The size of each blockchain network affects its security: when a transaction occurs, groups of validators simultaneously indicate that an authenticated and approved transaction has taken place using mathematical algorithms. The output from the execution of the algorithms produces a computed “hash,” and comparing the computed value to a known hash value ensures the integrity of the data.
Designed by the National Security Agency, the Secure Hash Algorithm for cryptographic transactions produces the signature for a text or data file. An SHA-256 algorithm generates a unique 256-bit signature. In turn, each hash-per-second represents the number of SHA-256 computations performed per second. To place all of this into perspective, 3,500,000 trillion hashes per second (TH/s) secure one bitcoin, while 12.5 TH/s secure an ether.
When a Bitcoin transaction occurs, one entity uses a private key to send and attach a cryptocurrency amount to another public key. The Bitcoin blockchain generates a block that contains the digital signature, a timestamp, and information about the transaction, then the block is broadcast to all nodes in the network. A blockchain contains specific protocols that govern the creation of new blocks as well as rules for verifying each transaction.
The network limits transactions to unique ownership so that one bitcoin cannot participate in more than one transaction. To ensure fraud does not occur, each network node creates and maintains a transaction register that lists a shared history of transactions.
Ethereum transactions take a slightly different approach to blockchain that includes fund as well as contract transactions. With Ethereum, developers use Turing-complete programming to write programs that achieve flexibility by using blockchains that control and automate outcomes.

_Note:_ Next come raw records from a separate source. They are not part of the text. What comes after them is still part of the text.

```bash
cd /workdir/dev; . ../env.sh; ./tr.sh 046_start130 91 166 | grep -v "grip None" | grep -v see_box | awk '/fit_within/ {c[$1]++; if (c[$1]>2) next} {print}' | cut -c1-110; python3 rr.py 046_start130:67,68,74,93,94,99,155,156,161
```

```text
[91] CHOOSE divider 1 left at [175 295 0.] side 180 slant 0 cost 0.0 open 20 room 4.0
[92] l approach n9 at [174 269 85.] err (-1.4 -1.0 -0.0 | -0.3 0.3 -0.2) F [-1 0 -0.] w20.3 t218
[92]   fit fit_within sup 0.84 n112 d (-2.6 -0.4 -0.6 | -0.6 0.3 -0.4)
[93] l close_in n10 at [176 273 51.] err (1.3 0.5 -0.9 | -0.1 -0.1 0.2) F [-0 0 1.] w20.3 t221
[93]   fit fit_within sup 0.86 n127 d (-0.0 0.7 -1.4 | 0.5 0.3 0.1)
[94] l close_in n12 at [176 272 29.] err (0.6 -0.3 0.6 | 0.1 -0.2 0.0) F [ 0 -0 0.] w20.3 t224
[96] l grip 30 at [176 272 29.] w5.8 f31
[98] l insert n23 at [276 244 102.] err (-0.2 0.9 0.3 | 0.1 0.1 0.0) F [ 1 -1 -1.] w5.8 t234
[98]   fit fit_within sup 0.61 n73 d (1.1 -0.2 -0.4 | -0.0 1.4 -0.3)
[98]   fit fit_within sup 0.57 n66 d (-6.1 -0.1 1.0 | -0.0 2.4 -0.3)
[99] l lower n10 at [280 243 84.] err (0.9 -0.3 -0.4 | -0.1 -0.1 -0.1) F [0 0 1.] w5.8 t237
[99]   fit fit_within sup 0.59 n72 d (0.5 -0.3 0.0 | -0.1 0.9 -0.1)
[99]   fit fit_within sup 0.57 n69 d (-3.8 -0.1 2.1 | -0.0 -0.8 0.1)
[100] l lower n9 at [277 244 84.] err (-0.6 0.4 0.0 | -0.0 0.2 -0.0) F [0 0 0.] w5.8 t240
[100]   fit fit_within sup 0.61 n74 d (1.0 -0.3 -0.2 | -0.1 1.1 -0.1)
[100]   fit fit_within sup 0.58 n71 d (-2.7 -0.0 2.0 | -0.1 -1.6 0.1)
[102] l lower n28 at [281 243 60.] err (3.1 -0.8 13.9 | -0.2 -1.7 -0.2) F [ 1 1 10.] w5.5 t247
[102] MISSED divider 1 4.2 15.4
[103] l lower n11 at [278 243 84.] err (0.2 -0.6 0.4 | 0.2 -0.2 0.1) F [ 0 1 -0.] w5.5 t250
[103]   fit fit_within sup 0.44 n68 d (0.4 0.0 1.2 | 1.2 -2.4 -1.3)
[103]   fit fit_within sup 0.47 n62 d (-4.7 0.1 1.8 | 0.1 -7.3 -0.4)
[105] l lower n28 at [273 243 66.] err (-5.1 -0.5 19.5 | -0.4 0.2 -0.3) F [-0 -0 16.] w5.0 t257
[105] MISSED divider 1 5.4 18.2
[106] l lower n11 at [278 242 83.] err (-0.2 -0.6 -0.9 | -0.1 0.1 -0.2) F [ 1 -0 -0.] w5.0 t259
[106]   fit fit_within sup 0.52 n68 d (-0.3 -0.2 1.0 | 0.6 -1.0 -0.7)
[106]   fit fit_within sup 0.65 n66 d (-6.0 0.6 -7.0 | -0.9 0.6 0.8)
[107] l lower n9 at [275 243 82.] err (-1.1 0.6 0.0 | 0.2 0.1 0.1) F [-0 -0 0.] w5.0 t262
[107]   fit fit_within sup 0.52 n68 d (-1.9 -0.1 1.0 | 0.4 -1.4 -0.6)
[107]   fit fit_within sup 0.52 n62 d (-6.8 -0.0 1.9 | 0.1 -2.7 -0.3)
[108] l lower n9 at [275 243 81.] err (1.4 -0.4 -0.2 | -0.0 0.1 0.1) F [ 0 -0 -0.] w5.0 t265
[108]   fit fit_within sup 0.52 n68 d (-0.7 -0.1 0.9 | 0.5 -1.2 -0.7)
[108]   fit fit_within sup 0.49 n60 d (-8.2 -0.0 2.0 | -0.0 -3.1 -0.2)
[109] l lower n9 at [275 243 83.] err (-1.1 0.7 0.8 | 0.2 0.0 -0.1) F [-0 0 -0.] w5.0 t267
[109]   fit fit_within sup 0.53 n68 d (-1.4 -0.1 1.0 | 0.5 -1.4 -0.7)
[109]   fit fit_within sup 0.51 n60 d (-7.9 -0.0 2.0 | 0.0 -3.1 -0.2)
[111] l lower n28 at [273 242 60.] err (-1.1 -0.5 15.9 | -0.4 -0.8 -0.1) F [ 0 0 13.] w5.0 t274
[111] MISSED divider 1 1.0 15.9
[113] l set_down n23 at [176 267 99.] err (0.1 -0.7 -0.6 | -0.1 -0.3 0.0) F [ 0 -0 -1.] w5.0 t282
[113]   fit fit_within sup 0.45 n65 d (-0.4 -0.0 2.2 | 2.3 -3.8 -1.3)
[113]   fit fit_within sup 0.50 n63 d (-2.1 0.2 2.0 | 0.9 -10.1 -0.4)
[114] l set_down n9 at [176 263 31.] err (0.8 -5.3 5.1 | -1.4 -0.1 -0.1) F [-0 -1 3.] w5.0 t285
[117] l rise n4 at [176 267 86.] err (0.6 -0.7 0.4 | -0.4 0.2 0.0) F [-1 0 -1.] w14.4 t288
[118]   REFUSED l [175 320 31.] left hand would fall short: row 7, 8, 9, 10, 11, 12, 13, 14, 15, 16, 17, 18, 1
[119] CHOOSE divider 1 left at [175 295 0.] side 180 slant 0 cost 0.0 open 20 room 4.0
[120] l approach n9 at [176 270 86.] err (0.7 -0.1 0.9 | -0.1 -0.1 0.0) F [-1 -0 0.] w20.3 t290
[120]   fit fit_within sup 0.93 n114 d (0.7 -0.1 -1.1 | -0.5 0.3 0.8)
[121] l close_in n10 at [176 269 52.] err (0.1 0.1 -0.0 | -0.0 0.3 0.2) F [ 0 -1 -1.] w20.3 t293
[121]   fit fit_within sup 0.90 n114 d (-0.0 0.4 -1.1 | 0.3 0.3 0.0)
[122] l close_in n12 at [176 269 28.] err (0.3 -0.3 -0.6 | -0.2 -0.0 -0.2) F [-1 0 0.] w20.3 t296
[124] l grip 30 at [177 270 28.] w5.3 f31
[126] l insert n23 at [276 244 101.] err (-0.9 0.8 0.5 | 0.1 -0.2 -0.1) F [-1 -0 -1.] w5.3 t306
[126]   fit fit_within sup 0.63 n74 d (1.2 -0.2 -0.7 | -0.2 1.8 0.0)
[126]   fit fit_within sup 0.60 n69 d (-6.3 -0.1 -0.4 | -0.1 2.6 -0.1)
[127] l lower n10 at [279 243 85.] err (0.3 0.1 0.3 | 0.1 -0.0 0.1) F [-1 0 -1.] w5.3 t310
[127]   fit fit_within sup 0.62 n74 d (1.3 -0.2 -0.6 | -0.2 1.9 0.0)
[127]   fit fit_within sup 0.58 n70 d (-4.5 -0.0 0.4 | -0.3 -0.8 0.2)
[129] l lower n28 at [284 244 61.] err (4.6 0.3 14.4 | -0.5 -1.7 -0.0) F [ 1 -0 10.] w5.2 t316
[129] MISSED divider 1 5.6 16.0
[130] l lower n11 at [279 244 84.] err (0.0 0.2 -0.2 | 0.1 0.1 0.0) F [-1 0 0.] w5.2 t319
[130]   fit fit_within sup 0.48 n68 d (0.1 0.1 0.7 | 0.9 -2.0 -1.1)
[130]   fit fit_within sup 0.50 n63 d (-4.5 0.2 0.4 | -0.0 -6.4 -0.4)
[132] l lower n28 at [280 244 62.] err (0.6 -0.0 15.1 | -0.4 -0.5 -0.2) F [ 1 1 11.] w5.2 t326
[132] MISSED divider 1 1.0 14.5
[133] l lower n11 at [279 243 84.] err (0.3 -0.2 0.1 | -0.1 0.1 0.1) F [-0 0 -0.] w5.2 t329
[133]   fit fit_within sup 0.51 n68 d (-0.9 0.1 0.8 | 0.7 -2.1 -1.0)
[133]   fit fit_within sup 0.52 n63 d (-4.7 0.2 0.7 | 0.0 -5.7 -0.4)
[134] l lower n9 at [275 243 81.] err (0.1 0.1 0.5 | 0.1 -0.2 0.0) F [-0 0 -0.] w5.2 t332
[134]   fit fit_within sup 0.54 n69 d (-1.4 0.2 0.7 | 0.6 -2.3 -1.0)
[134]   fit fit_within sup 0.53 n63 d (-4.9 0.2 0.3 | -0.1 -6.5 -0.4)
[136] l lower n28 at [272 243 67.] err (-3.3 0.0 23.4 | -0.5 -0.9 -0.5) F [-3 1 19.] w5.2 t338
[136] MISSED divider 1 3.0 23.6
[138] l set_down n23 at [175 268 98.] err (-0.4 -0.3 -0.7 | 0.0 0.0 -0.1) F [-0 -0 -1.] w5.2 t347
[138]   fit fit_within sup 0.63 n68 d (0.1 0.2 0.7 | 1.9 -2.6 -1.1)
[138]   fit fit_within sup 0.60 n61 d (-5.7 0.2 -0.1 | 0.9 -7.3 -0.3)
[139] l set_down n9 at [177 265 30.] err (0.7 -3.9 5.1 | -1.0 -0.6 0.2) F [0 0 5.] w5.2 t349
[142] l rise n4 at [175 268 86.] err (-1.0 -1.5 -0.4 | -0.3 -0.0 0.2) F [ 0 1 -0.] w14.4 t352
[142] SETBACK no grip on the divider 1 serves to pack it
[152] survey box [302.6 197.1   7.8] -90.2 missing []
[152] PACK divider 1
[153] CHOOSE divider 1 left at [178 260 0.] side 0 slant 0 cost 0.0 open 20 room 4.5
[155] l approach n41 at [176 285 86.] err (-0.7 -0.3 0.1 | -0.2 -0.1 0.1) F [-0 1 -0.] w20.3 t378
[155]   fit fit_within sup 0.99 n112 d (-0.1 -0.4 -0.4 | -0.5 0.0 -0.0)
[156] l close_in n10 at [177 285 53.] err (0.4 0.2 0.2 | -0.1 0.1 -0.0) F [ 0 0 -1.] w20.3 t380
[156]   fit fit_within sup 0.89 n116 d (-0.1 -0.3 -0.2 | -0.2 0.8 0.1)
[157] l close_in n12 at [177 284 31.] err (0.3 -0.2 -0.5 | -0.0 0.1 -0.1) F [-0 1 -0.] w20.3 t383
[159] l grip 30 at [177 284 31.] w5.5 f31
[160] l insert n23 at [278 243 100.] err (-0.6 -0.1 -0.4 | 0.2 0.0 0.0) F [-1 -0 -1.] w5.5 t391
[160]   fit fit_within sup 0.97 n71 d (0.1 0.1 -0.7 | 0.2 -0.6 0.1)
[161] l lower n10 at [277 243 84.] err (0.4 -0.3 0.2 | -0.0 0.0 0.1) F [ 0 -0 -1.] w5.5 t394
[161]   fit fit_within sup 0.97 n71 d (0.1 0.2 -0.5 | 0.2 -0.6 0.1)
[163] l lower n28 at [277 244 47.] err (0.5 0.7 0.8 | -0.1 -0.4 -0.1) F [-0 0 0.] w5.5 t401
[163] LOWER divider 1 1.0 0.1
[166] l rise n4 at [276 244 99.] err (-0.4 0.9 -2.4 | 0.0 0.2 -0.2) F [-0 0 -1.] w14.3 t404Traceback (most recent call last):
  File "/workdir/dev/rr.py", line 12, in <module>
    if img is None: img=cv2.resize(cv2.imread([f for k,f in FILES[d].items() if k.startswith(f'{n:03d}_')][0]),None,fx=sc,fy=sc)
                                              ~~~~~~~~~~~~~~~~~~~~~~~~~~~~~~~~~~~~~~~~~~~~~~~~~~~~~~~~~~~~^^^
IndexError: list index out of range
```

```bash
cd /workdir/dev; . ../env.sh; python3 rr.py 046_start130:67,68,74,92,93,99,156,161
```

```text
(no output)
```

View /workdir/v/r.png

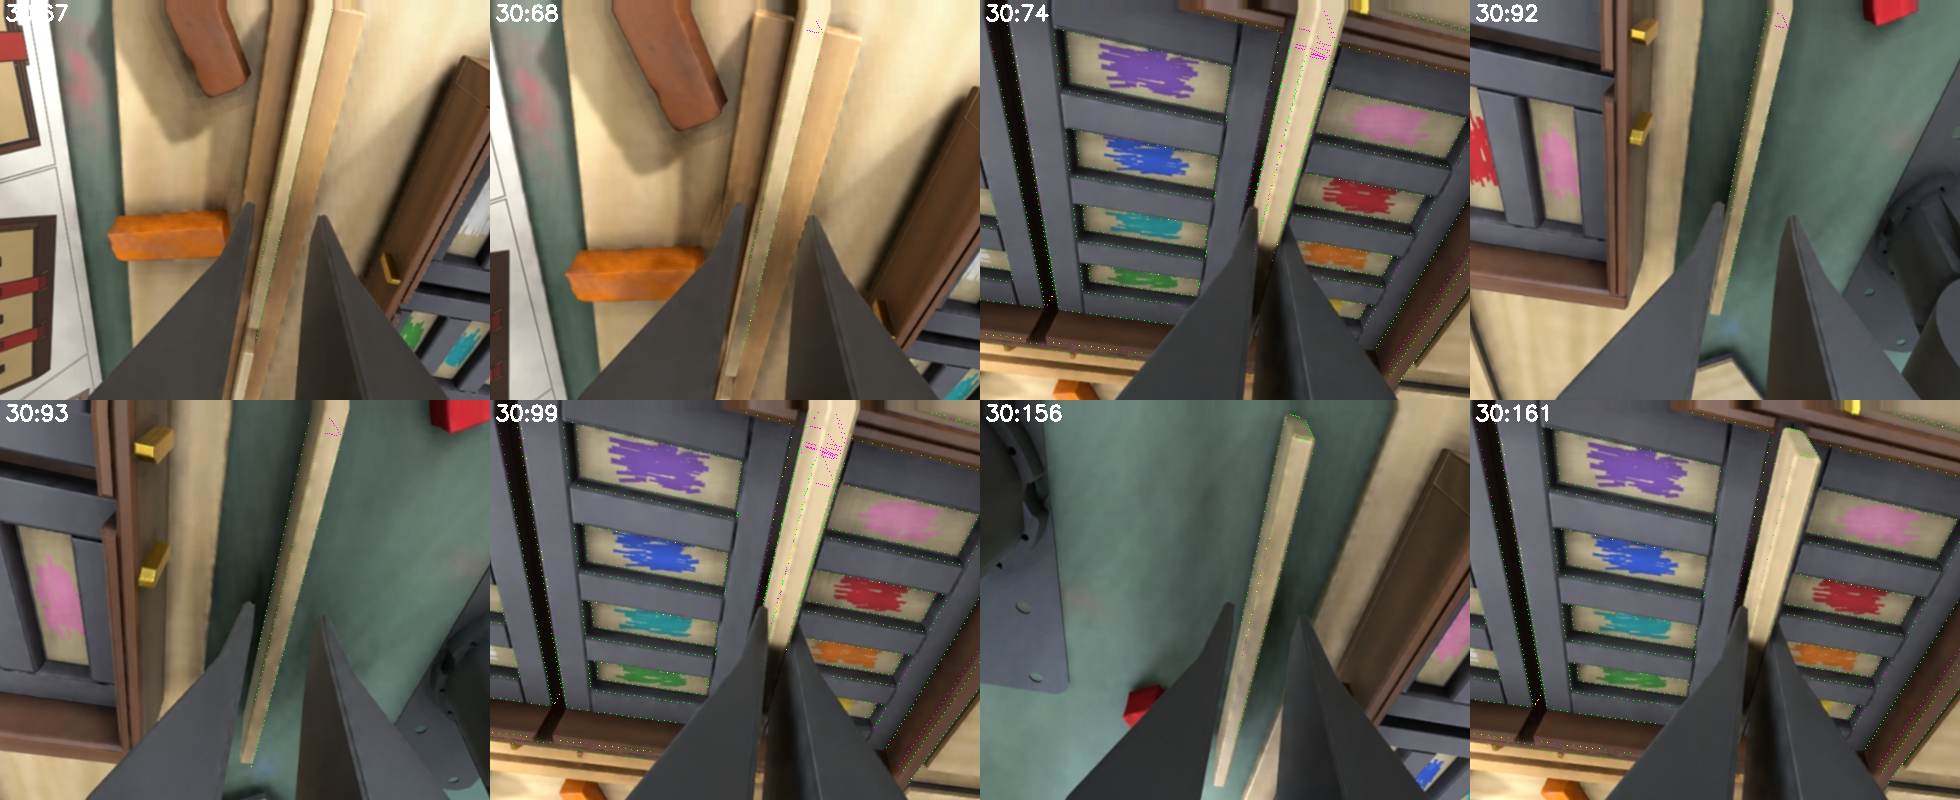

Using this approach, Ethereum developers can build applications or agreements that provide services independent of money.
The resulting smart contracts allow entities to set new rules for ownership, use different formats for transactions, and establish different methods for transferring assets. The nodes in an Ethereum network store the current state of these smart contracts as well as all ether transactions, and algorithms track the balance and the smart contract code. The execution of a contract occurs at each node through an Ethereum virtual machine that uses stack-based bytecode language.
Gettting to Widespread Retail Acceptance
The very complexity that ensures cryptocurrency authentication while preventing fraud, thus gaining some acceptance, may be precisely what is inhibiting even wider spread retail acceptance. As the number of transactions grows, blockchain networks lose speed. Complexity also results in higher transaction costs. While these factors may not negatively impact large or bulk purchases, the combination of slower transaction speeds and higher transaction fees potentially makes cryptocurrency a poor fit for small retail transactions.
Varying levels of cryptocurrency acceptance by national governments also impacts market acceptance. While the U.S. House of Representatives passed a nonbinding resolution that supports digital currencies and blockchain technologies, China recently rejected sales and currency conversions that occur through cryptocurrency. In April 2017, two major Japanese retailers opted to accept Bitcoin payments after Japan formally recognized Bitcoin as a method of payment. More than 5,000 stores and websites in Japan now accept Bitcoin, with others slated to join the digital currency movement soon.
There are clear legal and technical hurdles that constrict cryptocurrencies in becoming completely ubiquitous for now, but these hurdles seem very surmountable over time. With all the momentum built up so far, we’re very optimistic about the future of cryptocurrency.